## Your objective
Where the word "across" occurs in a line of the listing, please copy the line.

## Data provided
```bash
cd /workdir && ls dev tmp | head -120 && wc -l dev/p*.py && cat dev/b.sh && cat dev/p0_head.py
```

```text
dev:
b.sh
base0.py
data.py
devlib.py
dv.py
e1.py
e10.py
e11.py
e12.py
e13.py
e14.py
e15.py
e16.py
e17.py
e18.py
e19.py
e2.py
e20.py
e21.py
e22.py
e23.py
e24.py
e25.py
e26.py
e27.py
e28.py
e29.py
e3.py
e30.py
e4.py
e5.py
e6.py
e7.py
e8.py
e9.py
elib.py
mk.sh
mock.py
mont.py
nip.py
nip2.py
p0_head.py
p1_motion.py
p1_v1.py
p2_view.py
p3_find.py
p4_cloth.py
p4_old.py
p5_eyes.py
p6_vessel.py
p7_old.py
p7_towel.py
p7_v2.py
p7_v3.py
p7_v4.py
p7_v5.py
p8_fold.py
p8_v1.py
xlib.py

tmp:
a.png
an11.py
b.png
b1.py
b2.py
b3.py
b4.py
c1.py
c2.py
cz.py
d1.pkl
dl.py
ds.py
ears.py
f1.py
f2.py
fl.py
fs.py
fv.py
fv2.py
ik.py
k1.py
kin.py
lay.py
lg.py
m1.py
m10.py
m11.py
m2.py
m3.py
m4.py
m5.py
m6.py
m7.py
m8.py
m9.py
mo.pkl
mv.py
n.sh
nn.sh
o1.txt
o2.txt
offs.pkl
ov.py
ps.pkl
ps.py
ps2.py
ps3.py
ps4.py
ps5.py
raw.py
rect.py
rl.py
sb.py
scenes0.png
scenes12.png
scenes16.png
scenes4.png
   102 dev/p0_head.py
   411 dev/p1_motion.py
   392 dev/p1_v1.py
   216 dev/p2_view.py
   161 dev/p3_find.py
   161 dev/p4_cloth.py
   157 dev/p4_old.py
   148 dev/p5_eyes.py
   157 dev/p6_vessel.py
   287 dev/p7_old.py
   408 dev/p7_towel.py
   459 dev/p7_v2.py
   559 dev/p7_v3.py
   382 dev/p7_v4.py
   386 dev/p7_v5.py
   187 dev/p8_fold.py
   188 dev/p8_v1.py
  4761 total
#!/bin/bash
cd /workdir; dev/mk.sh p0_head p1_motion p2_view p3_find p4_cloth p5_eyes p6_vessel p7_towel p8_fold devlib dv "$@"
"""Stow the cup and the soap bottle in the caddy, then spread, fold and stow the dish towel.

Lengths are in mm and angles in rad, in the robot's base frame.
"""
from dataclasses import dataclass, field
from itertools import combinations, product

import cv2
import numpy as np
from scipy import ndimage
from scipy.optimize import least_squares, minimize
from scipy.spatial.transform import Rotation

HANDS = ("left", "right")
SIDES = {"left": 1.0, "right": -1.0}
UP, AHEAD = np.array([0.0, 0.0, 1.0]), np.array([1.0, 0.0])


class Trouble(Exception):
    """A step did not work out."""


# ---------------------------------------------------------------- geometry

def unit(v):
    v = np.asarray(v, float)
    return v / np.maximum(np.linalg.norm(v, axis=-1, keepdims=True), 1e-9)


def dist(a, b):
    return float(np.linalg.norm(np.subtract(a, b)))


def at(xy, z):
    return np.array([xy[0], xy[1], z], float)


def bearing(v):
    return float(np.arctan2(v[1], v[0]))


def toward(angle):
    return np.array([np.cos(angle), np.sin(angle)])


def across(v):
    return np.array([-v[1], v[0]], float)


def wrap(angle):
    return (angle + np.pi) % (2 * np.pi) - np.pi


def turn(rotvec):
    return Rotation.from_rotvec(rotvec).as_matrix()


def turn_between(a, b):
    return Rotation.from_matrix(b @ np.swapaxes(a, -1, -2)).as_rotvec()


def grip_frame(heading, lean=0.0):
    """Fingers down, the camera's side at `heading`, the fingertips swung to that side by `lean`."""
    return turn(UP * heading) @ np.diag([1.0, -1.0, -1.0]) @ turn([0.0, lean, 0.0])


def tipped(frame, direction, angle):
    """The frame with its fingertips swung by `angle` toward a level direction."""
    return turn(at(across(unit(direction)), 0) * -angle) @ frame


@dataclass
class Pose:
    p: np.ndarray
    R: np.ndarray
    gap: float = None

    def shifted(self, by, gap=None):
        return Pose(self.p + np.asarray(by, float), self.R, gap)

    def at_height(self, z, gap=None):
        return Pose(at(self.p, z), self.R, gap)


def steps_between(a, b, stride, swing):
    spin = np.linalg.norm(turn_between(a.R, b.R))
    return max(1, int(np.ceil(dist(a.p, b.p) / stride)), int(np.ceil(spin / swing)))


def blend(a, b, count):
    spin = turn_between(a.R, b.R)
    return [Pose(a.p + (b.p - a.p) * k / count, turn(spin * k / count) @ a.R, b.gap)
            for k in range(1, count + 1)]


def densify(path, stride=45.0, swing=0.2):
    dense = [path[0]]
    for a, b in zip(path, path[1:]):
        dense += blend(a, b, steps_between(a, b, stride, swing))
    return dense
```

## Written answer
def across(v):
    return turn(at(across(unit(direction)), 0) * -angle) @ frame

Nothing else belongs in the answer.